Boris Pistorius bleibt bei seinem klaren Nein: Deutschland wird keine Taurus-Marschflugkörper an die Ukraine liefern. Auch bei Patriot-Luftabwehrsystemen ist nun Schluss. Von dem ursprünglichen Dutzend im Arsenal ist nur noch die Hälfte übrig: "Wir haben nur noch sechs in Deutschland", bekräftigt der deutsche Verteidigungsminister im Gespräch mit der "Financial Times".

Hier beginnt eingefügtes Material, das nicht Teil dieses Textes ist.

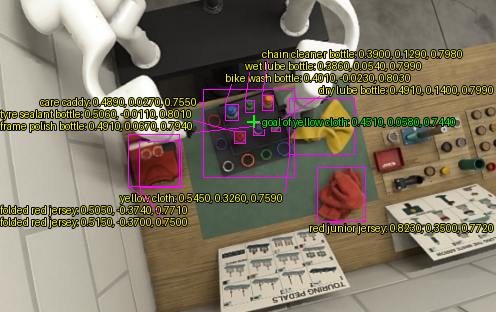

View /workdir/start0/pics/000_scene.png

Drei Systeme seien bereits nach Kyjiw transferiert und zwei weitere an Polen ausgeliehen worden. Und eines sei wegen laufender Wartungszyklen und Ausbildungseinsätzen nicht im Regeldienst verfügbar. Pistorius: "Das ist wirklich zu wenig, vor allem wenn man die Fähigkeitsziele der NATO bedenkt, die wir erfüllen müssen. Wir können definitiv nicht noch mehr geben."
Gleichzeitig arbeitet der Sozialdemokrat fieberhaft an der, in Folge der russischen Invasion der Ukraine angekündigten "Zeitenwende" bei der Bundeswehr der Rüstungsindustrie. Die soll sich künftig auf langfristige Abnahmeverträge stützen können: "Der Schwachpunkt in der Vergangenheit war immer, dass Ersatz erst dann beschafft wurde, wenn die vorhandenen Panzer praktisch aufgebraucht oder kaputt waren", sagte Pistorius.
Ihm schwebt ein System vor, das sich durch kontinuierliche Lieferungen über viele Jahre hinweg erneuert. Die Zahl des einsatzbereiten Kriegsgeräts solle so immer gleich bleiben. Dem fügte er hinzu, dass er auch Vorauszahlungen an Waffenproduzenten zulassen wolle: "Das sind alles neue Instrumente, die der Industrie helfen sollen, in Schwung zu kommen."
Seine Ansage ist klar: "Wir müssen schneller werden. Wir müssen effektiver werden. Wir müssen Regeln über Bord werfen, wenn es um Beschaffung und Planung geht."
Damit steht er nicht alleine. Deutschland habe die Notwendigkeit einer Wiederaufrüstung schneller als erwartet akzeptiert, so der 65-Jährige. Er verweist auf Umfragen, wonach eine Mehrheit der Bevölkerung höhere Verteidigungsausgaben sowie eine Einführung eines freiwilligen Wehrdienstes befürworten würde. "Dieser Mentalitätswandel ist in vollem Gange".
Pistorius' unbeugsame Unterstützung für die Ukraine sorgt inzwischen für Spannungen innerhalb der SPD. Rund 100 Rote rund um Ex-Fraktionschef Rolf Mützenich hatten in einem selbsttitulierten "Manifest" eine "schrittweise Rückkehr zur Entspannung der Beziehungen und eine Zusammenarbeit mit Russland" gefordert. Wladimir Putin hat an einem Waffenstillstand in der Ukraine jedoch kein Interesse – das hat nach Monaten des Versuchens inzwischen auch Donald Trump begriffen.
Der deutsche Verteidigungsminister hat auch dazu eine klare Linie: "Ich war immer der Überzeugung, dass man nur aus einer Position der Stärke, nur auf Augenhöhe, über Frieden und Entspannung sprechen kann. Nicht um jemanden einzuschüchtern, sondern um klarzustellen, dass wir wissen, was wir können – wir wollen mit euch in Frieden leben, aber denkt nicht, dass wir schwach sind oder uns nicht verteidigen würden. Das ist auch heute noch so."
Diese Botschaft war wohl auch an den Kreml gerichtet. Denn am 1. April hat die Bundeswehr auf Betreiben von Pistorius die Panzerbrigade 45 als Kern der Brigade Litauen in Dienst gestellt. Ziel ist die Stationierung von rund 5.000 Bundeswehrangehörigen im Baltikum, um einen potenziellen russischen Angriff zu verhindern.
Doch wären Deutschlands Soldaten bereit, im Falle eines Angriffs Moskaus auf einen NATO-Mitgliedstaat russische Soldaten zu töten? "Wenn die Abschreckung nicht funktioniert und Russland angreift, wird es dann passieren? Ja!", antwortet Pistorius knallhart.
Nachsatz: "Aber ich würde Ihnen empfehlen, einfach nach Vilnius zu fahren und mit den Vertretern der deutschen Brigade dort zu sprechen. Die wissen genau, was ihre Aufgabe ist."